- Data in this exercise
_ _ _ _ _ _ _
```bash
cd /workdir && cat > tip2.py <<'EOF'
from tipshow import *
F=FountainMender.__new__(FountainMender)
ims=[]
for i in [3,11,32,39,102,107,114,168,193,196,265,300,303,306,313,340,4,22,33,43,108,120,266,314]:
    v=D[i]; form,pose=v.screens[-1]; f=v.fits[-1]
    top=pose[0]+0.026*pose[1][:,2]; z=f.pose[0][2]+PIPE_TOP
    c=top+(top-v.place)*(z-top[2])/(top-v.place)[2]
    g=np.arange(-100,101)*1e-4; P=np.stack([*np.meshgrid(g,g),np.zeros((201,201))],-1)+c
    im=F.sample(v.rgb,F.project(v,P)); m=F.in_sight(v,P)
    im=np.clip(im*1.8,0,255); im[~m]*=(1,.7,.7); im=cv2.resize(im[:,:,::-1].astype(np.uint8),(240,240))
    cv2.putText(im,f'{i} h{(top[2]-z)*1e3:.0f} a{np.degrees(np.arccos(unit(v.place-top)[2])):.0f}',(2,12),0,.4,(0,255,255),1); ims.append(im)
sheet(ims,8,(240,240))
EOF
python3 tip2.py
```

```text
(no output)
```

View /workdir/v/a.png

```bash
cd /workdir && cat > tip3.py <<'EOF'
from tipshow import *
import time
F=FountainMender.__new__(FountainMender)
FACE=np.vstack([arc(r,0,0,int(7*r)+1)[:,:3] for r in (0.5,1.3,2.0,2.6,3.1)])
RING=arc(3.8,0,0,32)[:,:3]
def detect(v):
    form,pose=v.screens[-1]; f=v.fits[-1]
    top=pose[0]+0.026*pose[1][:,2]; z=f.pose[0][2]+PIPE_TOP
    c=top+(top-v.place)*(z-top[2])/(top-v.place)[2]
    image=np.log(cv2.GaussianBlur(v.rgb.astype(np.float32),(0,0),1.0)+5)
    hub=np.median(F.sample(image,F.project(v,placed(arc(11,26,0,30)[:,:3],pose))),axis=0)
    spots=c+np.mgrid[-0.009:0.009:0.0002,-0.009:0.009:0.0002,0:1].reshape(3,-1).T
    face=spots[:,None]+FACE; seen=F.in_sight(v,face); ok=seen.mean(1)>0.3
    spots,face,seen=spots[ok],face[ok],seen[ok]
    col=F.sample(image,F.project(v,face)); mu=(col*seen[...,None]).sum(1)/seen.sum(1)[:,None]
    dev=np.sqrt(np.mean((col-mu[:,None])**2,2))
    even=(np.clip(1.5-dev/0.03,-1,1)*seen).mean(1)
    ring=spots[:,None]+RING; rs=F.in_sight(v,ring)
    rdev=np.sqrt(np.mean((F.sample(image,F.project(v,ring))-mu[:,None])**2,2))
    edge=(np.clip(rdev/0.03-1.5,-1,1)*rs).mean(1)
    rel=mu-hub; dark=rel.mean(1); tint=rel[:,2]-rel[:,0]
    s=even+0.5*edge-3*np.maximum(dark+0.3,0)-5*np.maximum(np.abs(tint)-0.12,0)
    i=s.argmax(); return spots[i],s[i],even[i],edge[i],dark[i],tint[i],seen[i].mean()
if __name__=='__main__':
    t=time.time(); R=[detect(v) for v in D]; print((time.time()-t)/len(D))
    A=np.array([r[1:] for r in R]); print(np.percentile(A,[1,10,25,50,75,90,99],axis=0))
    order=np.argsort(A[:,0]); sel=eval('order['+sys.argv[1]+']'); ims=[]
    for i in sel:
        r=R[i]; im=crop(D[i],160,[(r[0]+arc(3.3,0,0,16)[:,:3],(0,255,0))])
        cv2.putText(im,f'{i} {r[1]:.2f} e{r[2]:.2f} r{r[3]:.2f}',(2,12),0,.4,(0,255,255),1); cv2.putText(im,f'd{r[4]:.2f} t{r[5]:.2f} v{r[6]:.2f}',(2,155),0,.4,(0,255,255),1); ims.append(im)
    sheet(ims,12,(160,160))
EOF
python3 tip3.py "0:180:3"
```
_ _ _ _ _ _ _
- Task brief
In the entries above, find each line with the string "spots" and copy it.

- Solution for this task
    spots=c+np.mgrid[-0.009:0.009:0.0002,-0.009:0.009:0.0002,0:1].reshape(3,-1).T
    face=spots[:,None]+FACE; seen=F.in_sight(v,face); ok=seen.mean(1)>0.3
    spots,face,seen=spots[ok],face[ok],seen[ok]
    ring=spots[:,None]+RING; rs=F.in_sight(v,ring)
    i=s.argmax(); return spots[i],s[i],even[i],edge[i],dark[i],tint[i],seen[i].mean()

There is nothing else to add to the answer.